Saturday, June 16, 2018


JACKRABBIT SMILE by Joe R Lansdale (Mulholland, 2018)

Reviewed by Craig Sisterson

Hap and Leonard are an unlikely pair - Hap, a self-proclaimed white trash rebel, and Leonard, a tough-as-nails black gay Vietnam vet and Republican - but they're the closest friend either of them has in the world. Hap is celebrating his wedding to his longtime girlfriend, when their backyard barbecue is interrupted by a couple of Pentecostal white supremacists. They're not too happy to see Leonard, and no one is happy to see them, but they have a problem and they want Hap and Leonard to solve it.

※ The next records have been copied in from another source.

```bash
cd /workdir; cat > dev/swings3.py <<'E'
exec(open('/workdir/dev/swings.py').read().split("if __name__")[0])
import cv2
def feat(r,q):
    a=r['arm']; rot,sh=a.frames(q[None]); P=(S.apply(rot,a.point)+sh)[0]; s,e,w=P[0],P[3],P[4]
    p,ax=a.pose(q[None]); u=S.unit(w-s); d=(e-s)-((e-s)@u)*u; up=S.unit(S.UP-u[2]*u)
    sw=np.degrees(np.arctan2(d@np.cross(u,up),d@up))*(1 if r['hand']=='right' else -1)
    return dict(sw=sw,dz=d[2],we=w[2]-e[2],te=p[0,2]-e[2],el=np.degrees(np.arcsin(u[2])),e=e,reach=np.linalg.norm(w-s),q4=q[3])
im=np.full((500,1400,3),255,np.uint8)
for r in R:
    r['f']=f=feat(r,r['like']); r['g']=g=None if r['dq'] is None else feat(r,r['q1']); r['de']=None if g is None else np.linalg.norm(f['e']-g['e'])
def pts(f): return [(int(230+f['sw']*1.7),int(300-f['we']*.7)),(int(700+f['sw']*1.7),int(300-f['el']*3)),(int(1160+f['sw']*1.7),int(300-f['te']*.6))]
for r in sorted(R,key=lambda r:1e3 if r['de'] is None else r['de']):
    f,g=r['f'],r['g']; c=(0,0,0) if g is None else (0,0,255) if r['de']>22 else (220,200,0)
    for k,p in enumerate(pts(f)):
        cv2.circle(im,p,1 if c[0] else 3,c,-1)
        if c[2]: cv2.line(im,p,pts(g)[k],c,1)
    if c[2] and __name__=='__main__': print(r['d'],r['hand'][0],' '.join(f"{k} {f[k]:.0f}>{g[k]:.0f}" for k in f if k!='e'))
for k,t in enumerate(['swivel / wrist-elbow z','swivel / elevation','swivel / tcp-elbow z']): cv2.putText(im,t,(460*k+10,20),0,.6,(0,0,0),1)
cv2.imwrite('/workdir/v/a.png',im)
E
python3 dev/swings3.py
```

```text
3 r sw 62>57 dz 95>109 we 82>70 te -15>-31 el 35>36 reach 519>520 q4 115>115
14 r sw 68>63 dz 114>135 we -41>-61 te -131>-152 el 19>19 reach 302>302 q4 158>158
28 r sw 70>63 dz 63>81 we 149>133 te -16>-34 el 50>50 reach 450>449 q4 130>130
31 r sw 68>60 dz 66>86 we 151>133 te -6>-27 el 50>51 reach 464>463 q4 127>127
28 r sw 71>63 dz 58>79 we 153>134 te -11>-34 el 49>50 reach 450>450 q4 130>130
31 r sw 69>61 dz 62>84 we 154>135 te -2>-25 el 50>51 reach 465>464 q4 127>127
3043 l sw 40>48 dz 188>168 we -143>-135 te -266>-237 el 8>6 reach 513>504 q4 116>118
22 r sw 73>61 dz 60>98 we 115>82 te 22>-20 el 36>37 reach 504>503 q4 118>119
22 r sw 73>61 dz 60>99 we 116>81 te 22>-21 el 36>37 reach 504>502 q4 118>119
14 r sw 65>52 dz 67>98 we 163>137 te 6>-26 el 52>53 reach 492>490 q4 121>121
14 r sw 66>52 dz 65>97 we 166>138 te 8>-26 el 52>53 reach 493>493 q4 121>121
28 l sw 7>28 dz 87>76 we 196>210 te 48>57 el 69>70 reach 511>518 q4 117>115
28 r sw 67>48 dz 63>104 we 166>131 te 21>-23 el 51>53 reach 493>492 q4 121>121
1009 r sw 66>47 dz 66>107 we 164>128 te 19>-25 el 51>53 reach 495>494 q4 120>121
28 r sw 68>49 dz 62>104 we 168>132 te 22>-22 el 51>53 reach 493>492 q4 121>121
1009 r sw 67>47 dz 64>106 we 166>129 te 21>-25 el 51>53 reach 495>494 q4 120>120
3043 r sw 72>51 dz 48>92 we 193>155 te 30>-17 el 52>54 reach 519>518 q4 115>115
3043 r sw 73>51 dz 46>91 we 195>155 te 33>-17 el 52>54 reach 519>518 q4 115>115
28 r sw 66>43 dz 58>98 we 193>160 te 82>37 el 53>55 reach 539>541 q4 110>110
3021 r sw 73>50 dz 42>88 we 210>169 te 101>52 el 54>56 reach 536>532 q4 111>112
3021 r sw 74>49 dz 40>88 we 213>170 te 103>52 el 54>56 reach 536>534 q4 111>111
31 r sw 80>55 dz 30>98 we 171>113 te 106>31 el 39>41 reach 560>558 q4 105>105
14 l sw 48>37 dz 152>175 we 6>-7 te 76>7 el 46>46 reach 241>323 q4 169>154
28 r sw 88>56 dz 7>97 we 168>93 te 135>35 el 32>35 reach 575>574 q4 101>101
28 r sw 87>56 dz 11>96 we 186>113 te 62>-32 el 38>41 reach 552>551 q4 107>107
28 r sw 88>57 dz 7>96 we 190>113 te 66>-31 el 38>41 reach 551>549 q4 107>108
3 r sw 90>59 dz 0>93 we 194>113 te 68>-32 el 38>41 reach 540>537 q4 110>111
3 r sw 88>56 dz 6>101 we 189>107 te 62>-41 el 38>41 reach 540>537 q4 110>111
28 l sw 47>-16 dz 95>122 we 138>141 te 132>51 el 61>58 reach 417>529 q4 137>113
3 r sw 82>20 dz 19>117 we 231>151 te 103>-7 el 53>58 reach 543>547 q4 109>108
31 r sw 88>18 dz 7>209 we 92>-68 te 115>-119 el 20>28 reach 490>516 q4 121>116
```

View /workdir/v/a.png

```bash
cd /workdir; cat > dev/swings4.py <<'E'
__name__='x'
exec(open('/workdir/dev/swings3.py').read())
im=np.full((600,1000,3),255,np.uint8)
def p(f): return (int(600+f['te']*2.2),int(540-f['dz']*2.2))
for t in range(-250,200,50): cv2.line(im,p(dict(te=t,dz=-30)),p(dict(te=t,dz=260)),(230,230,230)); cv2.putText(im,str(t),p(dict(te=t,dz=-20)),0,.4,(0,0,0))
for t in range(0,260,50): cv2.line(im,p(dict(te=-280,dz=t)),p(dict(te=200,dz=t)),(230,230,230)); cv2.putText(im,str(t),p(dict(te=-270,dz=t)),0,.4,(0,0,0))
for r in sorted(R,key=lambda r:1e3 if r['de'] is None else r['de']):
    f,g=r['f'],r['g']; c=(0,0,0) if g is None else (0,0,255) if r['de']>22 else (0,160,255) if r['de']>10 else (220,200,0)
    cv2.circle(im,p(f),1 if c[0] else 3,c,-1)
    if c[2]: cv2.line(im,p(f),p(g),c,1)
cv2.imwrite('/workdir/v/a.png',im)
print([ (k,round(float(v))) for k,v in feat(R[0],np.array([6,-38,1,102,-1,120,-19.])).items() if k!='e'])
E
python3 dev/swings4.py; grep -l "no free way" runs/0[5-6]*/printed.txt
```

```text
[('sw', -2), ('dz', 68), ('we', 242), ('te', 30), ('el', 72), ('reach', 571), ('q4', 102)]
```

Judith Mulhaney's daughter, Jackrabbit, has been missing for five years. That is, she's been missing from her family for five years, but she's been missing from everybody, including the local no-goods they knew ran with her, for a few months. Despite their misgivings, Hap and Leonard take the case. It isn't long until they find themselves mixed up in a revivalist cult believing that Jesus will return flanked by an army of lizard-men, and solving a murder to boot.

Although I've had some Lansdale books on my TBR shelves for a little while, I first experienced his riveting, quirky world via the screen drama Hap and Leonard. Adapted from his first three books in his long-running series, that stars James Purefoy and Michael K. Williams as the seemingly mismatched pair of lifelong best friends. It's a great show - full of action, humour, intrigue, memorable characters, social issues and more - and it's well worth visiting the original material.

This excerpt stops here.